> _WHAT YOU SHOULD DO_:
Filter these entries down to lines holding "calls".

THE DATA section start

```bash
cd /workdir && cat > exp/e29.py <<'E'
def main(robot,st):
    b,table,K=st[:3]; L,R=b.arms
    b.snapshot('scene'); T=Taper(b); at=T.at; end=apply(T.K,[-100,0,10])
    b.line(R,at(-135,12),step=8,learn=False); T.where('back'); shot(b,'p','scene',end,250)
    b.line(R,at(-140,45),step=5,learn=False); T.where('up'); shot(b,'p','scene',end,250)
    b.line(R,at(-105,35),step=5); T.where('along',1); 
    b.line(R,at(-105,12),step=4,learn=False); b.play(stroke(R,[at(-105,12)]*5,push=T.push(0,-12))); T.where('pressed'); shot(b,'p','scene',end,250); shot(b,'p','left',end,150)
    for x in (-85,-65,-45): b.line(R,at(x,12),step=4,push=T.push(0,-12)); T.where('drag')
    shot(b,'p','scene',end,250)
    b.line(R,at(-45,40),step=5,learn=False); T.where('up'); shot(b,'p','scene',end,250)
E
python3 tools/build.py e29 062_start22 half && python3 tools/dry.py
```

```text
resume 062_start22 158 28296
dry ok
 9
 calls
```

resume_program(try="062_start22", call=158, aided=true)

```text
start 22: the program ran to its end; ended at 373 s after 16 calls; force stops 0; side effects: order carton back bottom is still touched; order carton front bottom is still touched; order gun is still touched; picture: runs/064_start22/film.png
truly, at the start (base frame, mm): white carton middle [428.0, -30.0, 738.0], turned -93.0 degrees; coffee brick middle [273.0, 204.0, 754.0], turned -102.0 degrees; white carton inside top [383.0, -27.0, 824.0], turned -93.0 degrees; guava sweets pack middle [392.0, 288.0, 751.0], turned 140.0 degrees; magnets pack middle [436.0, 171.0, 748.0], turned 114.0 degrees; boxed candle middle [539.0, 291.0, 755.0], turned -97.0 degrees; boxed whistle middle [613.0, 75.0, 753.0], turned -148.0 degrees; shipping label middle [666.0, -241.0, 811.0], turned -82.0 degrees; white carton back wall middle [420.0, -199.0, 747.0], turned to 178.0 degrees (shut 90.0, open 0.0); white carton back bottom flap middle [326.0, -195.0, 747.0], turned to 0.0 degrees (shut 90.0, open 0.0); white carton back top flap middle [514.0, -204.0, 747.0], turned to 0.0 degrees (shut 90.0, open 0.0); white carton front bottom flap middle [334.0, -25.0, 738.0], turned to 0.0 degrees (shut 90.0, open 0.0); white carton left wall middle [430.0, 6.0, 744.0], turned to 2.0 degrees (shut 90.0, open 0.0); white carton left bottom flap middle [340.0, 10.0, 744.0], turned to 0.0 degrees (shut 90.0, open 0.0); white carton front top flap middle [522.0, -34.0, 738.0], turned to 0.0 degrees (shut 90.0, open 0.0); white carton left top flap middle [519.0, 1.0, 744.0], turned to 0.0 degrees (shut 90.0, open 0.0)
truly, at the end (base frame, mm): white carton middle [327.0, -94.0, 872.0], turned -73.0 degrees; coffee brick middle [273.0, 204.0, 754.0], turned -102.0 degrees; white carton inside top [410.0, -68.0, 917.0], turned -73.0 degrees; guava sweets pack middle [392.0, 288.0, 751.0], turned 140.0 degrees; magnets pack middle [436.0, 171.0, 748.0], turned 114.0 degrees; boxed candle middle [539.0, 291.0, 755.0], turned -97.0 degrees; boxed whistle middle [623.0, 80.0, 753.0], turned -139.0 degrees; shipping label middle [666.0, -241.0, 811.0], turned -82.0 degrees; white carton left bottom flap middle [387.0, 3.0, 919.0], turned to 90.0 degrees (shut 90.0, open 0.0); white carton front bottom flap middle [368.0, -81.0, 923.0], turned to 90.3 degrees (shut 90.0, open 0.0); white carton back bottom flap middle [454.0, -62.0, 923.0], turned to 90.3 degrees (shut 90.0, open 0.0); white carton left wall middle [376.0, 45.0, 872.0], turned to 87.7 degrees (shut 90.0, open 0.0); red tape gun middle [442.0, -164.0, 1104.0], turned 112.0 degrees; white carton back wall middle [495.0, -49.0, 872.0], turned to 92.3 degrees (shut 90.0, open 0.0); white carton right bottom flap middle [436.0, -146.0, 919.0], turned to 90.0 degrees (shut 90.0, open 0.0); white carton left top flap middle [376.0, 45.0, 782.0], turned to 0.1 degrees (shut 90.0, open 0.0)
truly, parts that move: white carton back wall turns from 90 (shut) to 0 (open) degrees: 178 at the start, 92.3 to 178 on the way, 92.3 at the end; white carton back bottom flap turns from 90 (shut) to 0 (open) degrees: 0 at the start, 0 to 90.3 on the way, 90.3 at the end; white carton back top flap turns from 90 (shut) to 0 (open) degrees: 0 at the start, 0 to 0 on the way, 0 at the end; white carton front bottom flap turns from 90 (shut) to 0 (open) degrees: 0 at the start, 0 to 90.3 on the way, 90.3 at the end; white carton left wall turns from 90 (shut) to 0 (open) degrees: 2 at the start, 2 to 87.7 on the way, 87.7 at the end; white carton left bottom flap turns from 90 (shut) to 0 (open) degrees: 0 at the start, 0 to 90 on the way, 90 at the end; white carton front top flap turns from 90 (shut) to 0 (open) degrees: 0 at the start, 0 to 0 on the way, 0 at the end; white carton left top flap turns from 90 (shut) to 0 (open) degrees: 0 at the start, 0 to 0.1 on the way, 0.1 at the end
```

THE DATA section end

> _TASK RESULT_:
 calls
start 22: the program ran to its end; ended at 373 s after 16 calls; force stops 0; side effects: order carton back bottom is still touched; order carton front bottom is still touched; order gun is still touched; picture: runs/064_start22/film.png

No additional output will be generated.